Who knew the ampersand could be so cool? This syntax makes the parameter passed to the block anonymous and just sends the method to that anonymous parameter.
That evening we headed to the Research Triangle Park where luck would have it, two local user groups were meeting. Last week as I tweeted about my upcoming visit to the area and the Agile RTP group invited me to come open their meeting with a short talk.
I presented my Walk ’n Code material and received an enthusiastic reception from many of the Agile practitioners there.
After my talk and the groups networking time, I headed across the building to the Raleigh.rb meetup. Nathaniel Talbott does a great job of community building with this group. This meetup featured Stuart Halloway giving an updated version of his Clojure for Ruby Programmer talk.

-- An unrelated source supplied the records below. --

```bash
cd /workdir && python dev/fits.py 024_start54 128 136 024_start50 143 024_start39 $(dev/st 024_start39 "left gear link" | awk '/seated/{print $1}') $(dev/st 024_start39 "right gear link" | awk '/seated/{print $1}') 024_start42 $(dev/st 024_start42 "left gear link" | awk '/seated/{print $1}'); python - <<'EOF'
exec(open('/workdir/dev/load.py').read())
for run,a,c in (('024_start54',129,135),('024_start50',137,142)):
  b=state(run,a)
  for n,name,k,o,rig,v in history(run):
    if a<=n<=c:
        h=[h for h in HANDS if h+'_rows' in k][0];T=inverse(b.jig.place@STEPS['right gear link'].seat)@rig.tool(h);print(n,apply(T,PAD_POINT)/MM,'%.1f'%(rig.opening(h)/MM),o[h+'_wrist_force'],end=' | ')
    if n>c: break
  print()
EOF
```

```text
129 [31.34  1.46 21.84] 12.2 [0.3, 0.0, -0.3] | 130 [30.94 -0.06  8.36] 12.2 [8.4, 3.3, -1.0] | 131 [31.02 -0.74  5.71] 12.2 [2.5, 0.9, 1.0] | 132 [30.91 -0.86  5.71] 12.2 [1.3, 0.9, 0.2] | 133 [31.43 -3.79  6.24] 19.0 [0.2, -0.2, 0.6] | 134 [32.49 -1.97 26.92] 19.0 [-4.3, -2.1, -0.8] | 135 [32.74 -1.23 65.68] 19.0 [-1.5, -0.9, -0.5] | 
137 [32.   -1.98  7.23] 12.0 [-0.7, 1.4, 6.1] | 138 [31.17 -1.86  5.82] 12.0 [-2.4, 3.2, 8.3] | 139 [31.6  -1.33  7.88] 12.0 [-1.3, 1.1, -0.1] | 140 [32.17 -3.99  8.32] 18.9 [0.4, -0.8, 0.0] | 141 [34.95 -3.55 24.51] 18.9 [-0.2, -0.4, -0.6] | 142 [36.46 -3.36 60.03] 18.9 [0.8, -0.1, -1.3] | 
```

Relevance was out in full force with many of the Clojure core team member coming along to support (or egg on) Stu.
So Colin recently did an 8LU session on clojure, and I’ve spent some time working through Project Euler problems in an effort to get familiar with the language. I have been having a lot fun with it.
My brain has stretched in my first real study of functional programming, but to be honest with you, I hadn’t really gotten it yet. I really didn’t understand why Colin and Micah are so excited about Clojure. Stuart though, really got my attention. I'm on the bandwagon now!
What did it for me was Stu’s take on polymorphism. He explained how object oriented languages have these great concepts like polymorphism, but they are tied to other language features like type. Clojure presents concepts like these “al a carte.”
Really, what does the type of a thing have to do with a runtime decision about which function should be called at a particular time? Stu also blew the socks off of data encapsulation, showing how everything in Clojure uses the same collections api for data, so the need to “hide” data becomes almost absurd.
I felt as though my world was beginning to crumble, but for some reason it made me really excited.
There is no doubt in my mind that Clojure is going to be big, but as Stuart said, nobody is really in a hurry. The Clojure team is focusing on doing it right, learning from the feedback they are getting. They aren't trying to take over the world by next week.
I got to meet several of the local Rubyists after the presentation and observed an epic text editor battle on the steps outside the meetup building. Nathaniel Talbott dug his heels in on TextMate and was being assaulted on all sides by passionate VIMers.
The basic debate came down to uniformity and an editor that matched your expectations no mattter where you sat down to use it (TextMate) vs. an editor that you can completely trick out to your personal tastes, but renders anyone else sitting down at your computer helpless.
I stayed pretty quiet, but for me, the top priority in an editor is it’s ability to refactor. Extracting a method or variable and inlining are abstractions to me. I don’t want to have to think about how to do them, I want an editor to do them for me.
So as for me and my house, we’ll stick with the JetBrains tools for now.
It was a very full day, and I felt privileged to have interacted with so many wonderful people.